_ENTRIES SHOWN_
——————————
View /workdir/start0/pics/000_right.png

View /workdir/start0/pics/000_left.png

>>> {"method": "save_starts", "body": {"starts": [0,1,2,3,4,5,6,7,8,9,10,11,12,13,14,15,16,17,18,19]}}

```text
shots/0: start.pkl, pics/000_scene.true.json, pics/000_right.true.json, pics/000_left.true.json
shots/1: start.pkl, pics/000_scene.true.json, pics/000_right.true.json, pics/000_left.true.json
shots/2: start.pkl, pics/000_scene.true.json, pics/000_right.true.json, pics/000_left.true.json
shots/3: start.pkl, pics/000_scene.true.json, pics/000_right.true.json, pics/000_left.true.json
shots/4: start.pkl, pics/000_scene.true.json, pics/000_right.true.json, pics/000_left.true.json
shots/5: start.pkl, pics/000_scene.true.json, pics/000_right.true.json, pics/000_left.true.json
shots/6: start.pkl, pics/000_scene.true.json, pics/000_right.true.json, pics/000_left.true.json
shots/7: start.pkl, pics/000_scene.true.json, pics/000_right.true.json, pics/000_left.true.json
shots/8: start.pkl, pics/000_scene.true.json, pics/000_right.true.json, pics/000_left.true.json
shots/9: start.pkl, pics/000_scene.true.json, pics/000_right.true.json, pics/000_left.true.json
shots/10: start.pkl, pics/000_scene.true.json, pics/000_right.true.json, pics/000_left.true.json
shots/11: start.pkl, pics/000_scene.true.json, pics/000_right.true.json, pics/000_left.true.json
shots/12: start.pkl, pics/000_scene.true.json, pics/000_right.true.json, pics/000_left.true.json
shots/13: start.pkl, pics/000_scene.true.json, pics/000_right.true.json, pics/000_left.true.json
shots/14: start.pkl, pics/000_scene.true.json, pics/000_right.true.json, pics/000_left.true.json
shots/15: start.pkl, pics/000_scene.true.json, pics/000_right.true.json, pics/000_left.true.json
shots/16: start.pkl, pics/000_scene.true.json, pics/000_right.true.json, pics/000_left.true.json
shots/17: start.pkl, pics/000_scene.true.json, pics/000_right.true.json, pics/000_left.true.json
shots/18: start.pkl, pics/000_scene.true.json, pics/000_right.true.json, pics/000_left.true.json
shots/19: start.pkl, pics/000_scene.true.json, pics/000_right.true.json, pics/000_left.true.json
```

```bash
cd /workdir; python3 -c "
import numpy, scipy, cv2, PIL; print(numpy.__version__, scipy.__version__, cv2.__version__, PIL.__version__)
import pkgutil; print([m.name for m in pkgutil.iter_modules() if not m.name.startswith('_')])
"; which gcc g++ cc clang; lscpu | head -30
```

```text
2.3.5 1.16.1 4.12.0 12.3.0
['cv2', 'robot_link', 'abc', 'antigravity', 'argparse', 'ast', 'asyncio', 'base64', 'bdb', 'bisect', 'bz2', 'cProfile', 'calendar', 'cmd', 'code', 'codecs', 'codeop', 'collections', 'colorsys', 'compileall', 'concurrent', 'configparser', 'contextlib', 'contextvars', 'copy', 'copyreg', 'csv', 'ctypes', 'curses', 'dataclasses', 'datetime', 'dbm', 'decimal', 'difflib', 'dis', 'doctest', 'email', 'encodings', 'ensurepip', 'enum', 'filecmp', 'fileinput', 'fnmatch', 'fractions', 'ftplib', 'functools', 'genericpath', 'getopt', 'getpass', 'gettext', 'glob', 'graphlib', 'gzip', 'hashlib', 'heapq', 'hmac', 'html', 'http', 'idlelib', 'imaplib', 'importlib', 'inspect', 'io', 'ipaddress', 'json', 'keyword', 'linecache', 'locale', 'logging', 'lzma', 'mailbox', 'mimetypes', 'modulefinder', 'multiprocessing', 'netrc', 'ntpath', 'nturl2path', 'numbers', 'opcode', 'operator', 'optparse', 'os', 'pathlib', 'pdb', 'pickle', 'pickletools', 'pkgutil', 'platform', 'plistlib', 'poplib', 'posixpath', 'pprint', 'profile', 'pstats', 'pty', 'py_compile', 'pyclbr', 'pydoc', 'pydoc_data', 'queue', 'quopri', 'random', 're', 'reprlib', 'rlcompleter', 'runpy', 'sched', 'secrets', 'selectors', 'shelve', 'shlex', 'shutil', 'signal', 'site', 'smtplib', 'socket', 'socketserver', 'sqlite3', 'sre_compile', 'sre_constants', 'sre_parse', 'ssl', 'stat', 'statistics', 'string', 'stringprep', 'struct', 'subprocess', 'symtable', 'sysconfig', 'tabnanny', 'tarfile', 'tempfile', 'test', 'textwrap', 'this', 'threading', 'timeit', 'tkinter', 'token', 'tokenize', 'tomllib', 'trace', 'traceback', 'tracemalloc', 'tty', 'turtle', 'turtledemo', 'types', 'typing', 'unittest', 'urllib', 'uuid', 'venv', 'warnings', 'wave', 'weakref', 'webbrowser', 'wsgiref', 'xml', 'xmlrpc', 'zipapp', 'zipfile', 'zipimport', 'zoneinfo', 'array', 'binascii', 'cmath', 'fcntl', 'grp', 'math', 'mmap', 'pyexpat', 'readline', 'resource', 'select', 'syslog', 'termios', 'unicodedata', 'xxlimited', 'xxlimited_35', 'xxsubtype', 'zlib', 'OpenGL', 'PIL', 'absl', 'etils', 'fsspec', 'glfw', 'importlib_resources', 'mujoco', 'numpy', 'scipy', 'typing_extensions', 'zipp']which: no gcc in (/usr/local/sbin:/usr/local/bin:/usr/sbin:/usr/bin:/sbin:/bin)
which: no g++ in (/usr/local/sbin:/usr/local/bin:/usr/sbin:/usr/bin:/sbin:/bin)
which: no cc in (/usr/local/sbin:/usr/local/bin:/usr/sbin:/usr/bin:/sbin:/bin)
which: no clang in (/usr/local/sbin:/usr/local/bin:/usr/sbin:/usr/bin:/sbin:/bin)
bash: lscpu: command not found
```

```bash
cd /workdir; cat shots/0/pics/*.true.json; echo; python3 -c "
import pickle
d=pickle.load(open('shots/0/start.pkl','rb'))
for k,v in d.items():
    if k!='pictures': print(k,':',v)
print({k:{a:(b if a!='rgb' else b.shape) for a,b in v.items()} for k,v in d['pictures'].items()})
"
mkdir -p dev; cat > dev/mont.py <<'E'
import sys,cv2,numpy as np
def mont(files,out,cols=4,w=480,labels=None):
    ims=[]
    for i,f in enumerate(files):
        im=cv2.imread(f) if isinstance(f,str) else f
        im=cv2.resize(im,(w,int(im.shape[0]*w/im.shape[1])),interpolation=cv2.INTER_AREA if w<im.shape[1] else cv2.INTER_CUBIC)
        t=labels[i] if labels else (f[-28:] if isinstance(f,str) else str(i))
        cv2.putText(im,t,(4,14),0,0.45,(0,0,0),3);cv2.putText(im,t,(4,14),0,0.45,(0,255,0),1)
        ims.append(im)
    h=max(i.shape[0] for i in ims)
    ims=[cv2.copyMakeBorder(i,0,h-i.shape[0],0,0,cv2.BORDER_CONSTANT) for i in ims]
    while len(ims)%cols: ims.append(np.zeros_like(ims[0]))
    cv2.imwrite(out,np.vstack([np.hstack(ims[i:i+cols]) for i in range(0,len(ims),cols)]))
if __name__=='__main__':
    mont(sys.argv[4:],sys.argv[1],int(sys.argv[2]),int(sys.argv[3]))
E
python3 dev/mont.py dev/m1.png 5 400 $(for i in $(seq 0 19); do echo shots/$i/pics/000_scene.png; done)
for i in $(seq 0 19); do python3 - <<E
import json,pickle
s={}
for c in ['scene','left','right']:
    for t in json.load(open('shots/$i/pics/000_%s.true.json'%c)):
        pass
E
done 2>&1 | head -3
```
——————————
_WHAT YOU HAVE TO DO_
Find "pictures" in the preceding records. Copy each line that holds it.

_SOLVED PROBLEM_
    if k!='pictures': print(k,':',v)
print({k:{a:(b if a!='rgb' else b.shape) for a,b in v.items()} for k,v in d['pictures'].items()})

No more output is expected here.